Bernanke says Fed has exit strategy from credit policy
Federal Reserve Chairman Ben Bernanke on Friday said the Fed's buying of longer-dated U.S. Treasuries would taper off when the economy no longer needed help, allowing the Fed to cease its emergency support.
The time will come when the economy will be growing, the housing market will be recovering, that support will no longer be needed. And we will of course at that point taper off that support, Bernanke told community bankers in Phoenix, Arizona.
The U.S. central bank on Wednesday surprised investors with plans to buy up to $300 billion of longer-term U.S. Treasury securities and an additional $850 billion of agency mortgage debt to ease a deepening U.S. recession. It also confirmed it would hold interest rates near zero for an extended period.
We are very much aware that we don't want to be in the credit markets forever. We need to help them now, but we want to have an exit strategy, and allow those markets to recover and become again fully private sector, Bernanke said in response to an audience question after delivering a speech.
It was the first time the Fed had bought longer-dated Treasuries since the 1960s.
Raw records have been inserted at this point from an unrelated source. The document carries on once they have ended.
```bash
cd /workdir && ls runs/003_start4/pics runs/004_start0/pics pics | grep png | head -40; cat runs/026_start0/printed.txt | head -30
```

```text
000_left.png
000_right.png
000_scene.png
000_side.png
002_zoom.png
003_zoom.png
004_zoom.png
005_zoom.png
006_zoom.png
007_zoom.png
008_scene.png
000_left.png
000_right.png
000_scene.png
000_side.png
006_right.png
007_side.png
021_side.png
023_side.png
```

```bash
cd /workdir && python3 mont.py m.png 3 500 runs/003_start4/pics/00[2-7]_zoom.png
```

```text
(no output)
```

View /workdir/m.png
The news sent yields sharply lower, while on the foreign exchange markets it inflicted the biggest decline in the dollar in 25 years.
Bernanke said the Fed had decided to expand its aid for the mortgage sector and buy Treasury securities to support the housing market, the broader economy.
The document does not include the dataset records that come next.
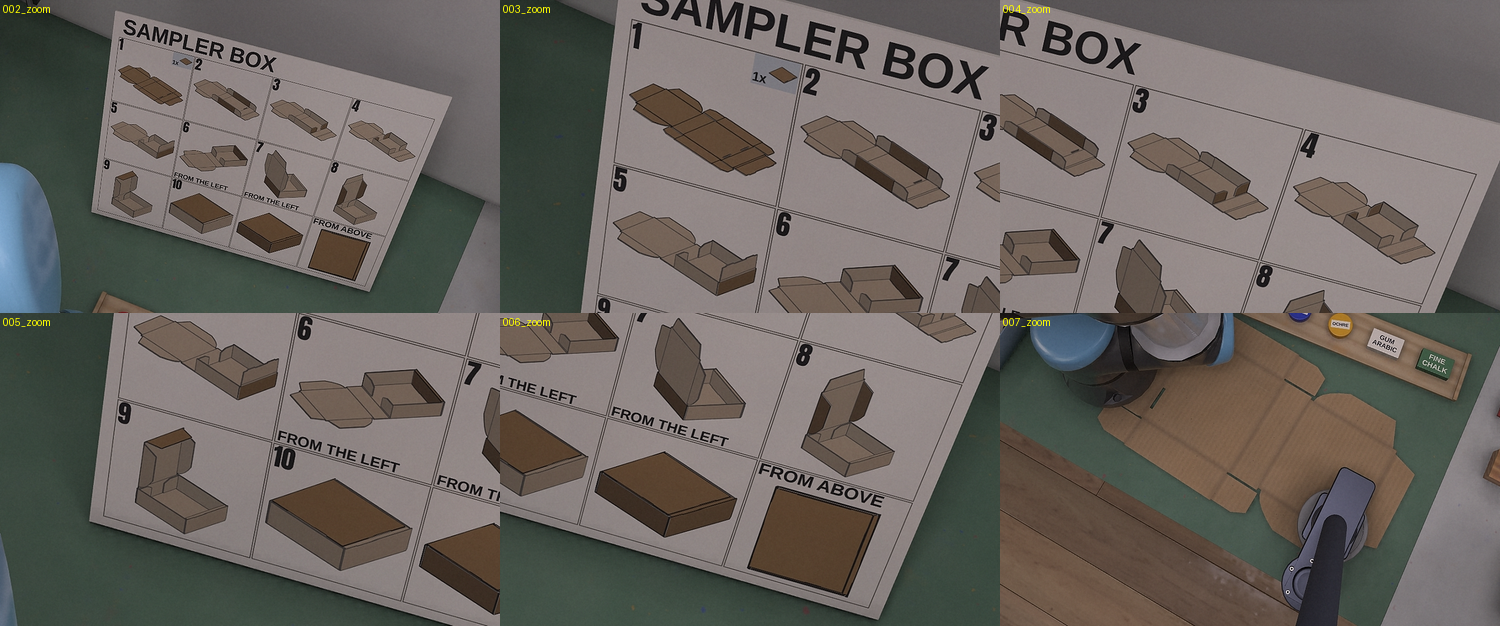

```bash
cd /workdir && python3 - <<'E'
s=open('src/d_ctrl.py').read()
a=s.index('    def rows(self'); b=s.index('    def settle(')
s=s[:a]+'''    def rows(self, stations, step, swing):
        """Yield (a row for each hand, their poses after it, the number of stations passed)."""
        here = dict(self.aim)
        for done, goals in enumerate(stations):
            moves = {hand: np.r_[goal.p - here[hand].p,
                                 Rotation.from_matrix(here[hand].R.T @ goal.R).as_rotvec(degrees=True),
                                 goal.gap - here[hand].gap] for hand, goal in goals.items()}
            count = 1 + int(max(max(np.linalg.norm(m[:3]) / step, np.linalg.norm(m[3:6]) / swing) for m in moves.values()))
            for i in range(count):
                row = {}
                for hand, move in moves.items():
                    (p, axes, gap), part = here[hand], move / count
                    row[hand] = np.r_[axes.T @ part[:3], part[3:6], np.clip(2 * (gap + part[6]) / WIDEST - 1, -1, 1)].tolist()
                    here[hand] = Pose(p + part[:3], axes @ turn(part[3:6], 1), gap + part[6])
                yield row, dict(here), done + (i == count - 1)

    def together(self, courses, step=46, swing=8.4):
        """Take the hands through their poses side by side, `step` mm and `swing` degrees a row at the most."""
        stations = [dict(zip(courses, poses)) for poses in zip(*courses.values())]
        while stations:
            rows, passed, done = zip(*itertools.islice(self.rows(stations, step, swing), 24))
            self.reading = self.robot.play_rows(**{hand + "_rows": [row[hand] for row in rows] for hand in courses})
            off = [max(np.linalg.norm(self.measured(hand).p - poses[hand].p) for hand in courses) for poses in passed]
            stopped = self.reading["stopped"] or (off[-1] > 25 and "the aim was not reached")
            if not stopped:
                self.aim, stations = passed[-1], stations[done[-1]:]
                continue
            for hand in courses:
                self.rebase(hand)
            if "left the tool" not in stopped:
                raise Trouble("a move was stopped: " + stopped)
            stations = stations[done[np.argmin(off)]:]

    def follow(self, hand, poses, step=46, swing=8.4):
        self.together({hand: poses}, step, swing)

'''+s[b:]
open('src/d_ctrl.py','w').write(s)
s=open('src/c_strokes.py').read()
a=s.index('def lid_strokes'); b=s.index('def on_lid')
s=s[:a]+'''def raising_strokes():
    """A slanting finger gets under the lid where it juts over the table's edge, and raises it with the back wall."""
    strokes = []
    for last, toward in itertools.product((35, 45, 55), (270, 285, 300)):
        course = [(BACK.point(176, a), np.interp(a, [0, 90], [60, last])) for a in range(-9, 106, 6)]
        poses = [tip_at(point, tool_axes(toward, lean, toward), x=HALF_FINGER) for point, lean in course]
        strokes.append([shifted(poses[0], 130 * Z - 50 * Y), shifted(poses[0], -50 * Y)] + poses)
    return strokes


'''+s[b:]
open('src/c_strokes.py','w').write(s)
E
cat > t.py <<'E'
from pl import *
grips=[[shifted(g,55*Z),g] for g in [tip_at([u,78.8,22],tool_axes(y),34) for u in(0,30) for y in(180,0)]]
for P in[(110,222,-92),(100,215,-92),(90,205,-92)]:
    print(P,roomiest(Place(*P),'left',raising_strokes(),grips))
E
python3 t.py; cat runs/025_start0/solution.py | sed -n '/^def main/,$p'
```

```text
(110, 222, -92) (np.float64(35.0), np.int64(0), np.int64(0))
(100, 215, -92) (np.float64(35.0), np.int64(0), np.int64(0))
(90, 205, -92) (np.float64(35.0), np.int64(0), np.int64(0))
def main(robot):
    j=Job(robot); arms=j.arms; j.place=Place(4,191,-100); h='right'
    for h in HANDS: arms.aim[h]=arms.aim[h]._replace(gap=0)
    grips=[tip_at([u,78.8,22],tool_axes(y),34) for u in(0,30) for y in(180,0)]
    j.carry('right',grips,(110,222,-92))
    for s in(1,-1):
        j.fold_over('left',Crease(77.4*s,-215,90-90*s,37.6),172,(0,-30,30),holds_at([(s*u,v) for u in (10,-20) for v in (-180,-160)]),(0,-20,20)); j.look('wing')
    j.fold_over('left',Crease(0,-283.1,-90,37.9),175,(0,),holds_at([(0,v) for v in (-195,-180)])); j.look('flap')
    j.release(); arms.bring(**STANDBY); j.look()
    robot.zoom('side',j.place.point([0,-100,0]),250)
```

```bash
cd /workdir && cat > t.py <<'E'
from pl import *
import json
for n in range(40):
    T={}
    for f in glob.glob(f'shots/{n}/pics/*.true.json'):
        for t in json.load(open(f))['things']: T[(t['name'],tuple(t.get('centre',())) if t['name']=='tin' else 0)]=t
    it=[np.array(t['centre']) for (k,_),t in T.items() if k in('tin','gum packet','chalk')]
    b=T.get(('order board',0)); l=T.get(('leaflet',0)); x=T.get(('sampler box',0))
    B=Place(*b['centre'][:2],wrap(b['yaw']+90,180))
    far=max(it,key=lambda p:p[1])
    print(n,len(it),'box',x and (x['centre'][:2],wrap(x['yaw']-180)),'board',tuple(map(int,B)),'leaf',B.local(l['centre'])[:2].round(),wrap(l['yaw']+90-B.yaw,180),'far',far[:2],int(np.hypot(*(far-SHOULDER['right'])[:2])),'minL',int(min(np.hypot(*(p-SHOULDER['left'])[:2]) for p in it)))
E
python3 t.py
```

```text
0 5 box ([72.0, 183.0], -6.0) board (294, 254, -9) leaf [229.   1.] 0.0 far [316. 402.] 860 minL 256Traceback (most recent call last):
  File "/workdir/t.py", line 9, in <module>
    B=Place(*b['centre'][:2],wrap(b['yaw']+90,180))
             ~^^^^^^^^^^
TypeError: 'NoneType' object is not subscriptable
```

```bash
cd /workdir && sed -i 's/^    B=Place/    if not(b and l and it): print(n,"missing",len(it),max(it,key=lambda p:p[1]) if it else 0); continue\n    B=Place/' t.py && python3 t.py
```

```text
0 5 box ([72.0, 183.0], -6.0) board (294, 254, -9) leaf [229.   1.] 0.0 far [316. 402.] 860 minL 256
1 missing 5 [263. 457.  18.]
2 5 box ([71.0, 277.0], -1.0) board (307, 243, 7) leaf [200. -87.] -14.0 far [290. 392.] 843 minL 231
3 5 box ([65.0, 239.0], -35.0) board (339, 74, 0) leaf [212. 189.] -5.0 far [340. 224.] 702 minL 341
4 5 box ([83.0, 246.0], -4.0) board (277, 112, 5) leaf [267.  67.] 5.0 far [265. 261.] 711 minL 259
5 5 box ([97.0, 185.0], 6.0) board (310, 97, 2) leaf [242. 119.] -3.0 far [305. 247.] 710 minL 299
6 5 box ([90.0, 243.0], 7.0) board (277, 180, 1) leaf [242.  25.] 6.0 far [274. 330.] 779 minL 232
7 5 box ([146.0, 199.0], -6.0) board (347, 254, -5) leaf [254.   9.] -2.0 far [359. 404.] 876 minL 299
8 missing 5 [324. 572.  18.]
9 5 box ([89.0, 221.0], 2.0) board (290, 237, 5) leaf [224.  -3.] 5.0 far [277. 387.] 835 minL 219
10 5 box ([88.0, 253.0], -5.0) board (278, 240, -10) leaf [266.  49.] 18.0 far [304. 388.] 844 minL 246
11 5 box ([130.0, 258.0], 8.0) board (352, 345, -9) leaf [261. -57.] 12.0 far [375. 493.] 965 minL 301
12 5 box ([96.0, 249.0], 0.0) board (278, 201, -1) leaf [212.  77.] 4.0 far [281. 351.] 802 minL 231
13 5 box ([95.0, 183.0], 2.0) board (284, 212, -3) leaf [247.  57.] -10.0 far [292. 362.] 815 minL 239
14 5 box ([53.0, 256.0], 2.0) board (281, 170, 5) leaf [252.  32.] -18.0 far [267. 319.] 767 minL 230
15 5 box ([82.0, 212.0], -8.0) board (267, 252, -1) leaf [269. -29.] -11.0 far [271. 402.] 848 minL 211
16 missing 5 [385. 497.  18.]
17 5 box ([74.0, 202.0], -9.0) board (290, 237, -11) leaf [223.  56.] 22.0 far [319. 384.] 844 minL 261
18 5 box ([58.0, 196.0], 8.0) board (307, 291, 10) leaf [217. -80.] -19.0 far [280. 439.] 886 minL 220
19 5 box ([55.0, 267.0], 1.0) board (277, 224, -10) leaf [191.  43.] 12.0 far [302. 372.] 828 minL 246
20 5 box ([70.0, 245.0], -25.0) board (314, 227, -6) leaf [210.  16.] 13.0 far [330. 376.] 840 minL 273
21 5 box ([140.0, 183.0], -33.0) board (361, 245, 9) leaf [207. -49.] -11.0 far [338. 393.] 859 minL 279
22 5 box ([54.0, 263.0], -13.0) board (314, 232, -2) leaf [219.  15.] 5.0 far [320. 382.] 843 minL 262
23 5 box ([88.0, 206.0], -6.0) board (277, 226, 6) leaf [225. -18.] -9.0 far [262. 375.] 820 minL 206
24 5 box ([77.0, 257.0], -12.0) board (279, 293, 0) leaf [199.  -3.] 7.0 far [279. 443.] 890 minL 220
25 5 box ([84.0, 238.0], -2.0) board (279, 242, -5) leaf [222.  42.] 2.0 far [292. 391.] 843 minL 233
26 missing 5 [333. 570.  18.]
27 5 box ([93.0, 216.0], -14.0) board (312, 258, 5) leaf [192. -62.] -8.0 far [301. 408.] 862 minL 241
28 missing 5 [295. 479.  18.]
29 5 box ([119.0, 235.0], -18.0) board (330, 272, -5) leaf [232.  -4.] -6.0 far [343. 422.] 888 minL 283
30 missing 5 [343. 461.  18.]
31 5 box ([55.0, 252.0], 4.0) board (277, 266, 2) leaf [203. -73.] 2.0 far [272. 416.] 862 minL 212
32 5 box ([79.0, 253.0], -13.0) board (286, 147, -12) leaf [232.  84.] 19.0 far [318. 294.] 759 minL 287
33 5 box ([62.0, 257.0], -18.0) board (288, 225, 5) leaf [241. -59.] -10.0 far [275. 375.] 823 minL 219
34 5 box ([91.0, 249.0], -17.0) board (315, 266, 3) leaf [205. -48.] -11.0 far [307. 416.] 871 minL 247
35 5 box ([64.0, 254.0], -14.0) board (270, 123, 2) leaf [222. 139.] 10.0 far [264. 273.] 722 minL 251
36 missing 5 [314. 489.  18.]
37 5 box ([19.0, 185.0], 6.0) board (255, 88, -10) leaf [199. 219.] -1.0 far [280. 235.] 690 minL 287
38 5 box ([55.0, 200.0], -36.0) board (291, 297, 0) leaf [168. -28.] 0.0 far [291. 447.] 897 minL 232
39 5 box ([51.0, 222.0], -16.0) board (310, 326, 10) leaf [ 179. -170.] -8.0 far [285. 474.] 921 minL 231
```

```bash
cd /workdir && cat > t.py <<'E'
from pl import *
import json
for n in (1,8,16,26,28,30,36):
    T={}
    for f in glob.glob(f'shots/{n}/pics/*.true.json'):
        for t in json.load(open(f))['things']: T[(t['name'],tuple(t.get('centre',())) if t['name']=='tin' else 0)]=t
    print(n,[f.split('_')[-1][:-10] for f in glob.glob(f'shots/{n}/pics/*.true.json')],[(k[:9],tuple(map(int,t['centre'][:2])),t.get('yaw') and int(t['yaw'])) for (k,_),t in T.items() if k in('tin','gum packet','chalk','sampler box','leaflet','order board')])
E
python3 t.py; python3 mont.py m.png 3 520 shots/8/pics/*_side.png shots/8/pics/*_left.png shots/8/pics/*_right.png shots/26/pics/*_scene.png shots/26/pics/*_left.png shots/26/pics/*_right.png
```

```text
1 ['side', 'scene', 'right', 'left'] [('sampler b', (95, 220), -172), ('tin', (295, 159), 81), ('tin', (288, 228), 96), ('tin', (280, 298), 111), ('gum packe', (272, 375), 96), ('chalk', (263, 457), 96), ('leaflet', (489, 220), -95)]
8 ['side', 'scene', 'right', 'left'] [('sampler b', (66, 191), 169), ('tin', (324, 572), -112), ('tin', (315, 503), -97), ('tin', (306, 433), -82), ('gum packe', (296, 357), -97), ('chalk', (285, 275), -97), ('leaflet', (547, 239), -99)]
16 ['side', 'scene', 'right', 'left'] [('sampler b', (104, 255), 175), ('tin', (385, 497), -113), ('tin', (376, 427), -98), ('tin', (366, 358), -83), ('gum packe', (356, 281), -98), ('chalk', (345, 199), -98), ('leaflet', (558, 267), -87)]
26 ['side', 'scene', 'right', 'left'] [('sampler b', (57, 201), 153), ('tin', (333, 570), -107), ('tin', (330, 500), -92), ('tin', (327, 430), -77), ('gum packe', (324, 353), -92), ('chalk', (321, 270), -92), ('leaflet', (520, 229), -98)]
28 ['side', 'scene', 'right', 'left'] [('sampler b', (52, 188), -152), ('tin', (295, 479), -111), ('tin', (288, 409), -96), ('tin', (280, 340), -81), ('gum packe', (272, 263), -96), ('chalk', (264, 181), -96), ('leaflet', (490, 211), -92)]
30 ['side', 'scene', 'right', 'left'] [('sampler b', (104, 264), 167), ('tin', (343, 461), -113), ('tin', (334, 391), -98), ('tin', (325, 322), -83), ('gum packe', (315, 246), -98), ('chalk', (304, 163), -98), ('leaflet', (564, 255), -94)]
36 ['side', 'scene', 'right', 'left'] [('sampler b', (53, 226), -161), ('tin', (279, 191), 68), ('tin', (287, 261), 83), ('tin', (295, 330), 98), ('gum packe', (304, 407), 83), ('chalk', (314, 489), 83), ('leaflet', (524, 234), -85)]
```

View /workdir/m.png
Economists said the Fed was effectively printing money by buying debt issued by the U.S. government, and then recycling all proceeds from this investment back to the Treasury.
In terms of policy, it is equivalent to the quantitative easing strategies employed by Japan during the 1990s to end deflation and a decade of miserable economic performance.
Quantitative easing was needed, with rates already at zero and deflation a genuine threat, Federal Reserve Bank of St Louis President James Bullard said in a presentation at a policy workshop at the Bank of France in Paris.
Moving to quantitative approaches to policy is feasible and is going on right now, Bullard told the workshop, according to his presentation on the St Louis Fed website.
He also emphasized the risks of deflation, citing the experience of Japan, where widespread declining prices following the collapse of a property and stock market bubble made the economic downturn much worse.
Deflation is a real possibility in the current environment important near-term goal for monetary policy is to prevent this outcome, said Bullard, who is not a voting member of the Fed's policy-setting committee this year.